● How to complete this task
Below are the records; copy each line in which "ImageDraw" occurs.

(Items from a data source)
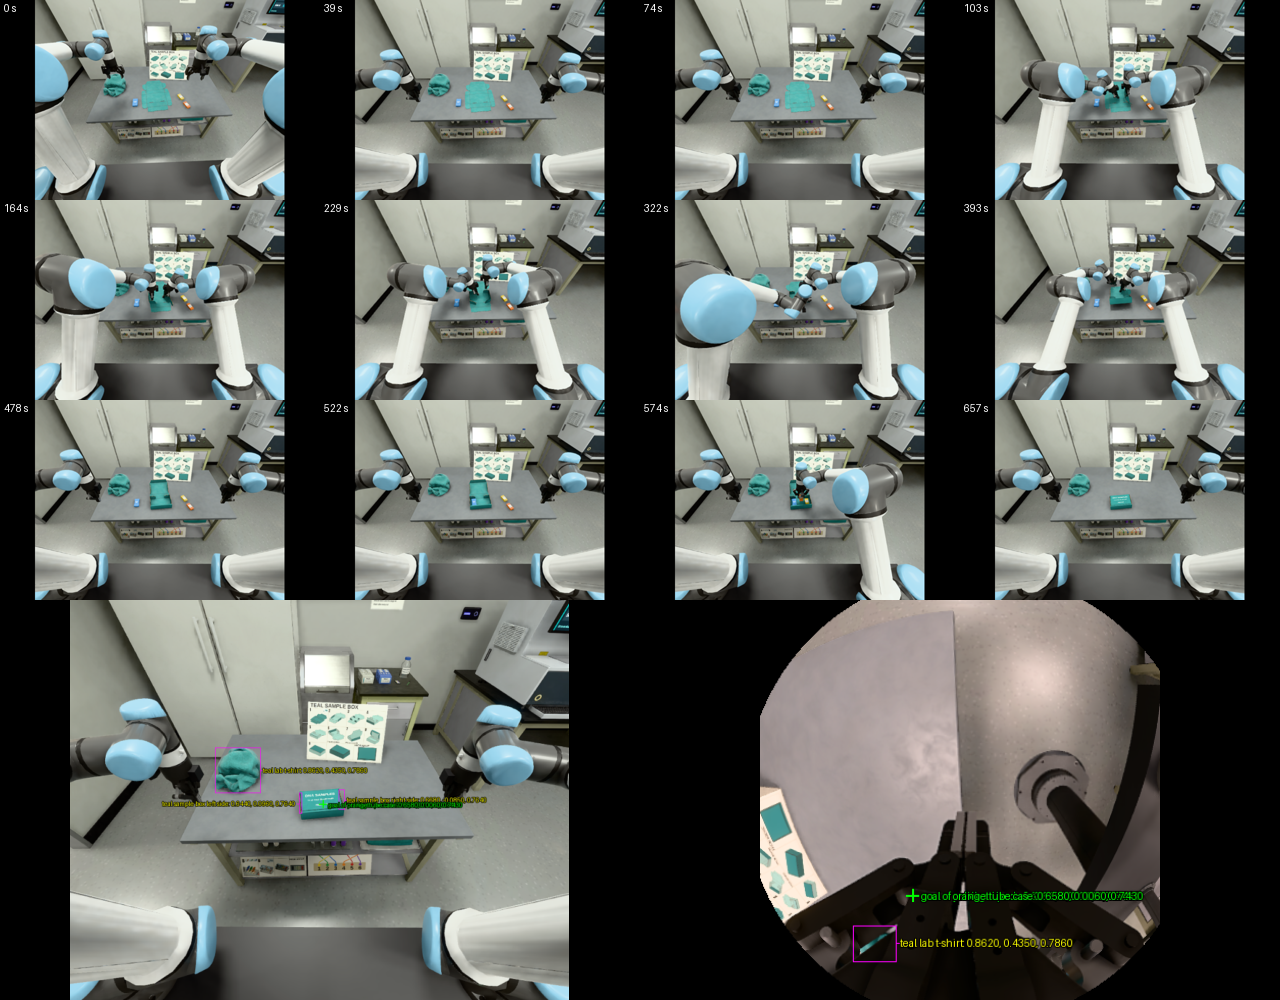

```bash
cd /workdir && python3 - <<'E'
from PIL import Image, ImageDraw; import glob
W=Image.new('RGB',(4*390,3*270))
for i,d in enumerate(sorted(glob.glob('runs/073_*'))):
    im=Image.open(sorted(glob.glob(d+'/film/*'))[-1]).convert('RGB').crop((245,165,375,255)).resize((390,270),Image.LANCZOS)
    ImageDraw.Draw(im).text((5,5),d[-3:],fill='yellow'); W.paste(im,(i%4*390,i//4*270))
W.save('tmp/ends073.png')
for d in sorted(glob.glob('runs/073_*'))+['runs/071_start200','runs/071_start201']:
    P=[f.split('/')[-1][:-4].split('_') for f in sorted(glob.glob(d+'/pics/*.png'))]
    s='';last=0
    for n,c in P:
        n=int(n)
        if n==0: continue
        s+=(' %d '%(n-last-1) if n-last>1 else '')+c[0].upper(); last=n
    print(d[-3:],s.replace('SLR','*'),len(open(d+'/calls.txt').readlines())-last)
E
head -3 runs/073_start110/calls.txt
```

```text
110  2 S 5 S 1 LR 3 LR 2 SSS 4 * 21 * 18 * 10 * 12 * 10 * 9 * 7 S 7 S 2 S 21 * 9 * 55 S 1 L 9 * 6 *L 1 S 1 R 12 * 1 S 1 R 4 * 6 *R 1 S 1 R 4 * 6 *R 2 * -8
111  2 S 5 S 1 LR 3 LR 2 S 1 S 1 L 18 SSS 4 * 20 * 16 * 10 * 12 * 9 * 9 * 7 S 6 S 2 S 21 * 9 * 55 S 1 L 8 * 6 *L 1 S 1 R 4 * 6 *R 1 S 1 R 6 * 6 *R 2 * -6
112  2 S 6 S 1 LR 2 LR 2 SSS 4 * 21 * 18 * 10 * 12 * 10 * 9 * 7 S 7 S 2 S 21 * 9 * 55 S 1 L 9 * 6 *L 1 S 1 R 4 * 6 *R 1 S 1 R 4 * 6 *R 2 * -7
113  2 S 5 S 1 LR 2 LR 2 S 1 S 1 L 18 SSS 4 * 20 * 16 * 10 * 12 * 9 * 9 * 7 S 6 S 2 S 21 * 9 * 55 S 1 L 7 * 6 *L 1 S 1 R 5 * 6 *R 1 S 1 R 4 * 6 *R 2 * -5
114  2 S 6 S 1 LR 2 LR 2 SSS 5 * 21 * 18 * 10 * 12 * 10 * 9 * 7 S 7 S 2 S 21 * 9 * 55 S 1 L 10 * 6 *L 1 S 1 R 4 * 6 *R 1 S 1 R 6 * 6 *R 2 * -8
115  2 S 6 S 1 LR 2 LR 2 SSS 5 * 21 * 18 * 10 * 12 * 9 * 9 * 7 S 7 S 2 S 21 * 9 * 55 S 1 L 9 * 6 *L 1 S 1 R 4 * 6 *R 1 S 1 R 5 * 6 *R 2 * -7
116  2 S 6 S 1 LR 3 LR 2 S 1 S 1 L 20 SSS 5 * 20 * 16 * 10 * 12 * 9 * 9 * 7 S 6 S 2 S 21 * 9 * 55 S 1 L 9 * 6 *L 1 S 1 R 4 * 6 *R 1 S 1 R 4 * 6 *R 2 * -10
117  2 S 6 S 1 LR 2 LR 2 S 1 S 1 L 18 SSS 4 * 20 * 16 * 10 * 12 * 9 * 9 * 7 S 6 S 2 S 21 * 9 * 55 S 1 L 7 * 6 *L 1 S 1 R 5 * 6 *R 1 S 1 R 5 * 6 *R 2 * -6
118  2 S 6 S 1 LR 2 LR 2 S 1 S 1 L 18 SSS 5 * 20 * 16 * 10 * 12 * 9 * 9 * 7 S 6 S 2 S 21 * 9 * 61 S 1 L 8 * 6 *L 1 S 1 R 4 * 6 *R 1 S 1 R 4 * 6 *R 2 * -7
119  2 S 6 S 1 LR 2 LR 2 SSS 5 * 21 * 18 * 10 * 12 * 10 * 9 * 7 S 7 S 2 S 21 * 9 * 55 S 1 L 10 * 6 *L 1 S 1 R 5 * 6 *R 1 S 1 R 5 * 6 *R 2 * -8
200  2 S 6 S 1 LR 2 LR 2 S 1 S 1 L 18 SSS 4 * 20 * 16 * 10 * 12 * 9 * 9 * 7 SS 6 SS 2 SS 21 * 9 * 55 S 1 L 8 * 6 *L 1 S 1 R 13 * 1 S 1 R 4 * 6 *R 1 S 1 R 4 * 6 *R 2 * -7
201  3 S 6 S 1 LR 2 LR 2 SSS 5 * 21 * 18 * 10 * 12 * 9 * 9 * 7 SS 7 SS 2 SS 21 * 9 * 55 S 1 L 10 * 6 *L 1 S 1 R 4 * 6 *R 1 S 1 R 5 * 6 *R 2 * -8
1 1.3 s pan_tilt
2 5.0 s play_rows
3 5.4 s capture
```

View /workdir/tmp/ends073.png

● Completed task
from PIL import Image, ImageDraw; import glob
    ImageDraw.Draw(im).text((5,5),d[-3:],fill='yellow'); W.paste(im,(i%4*390,i//4*270))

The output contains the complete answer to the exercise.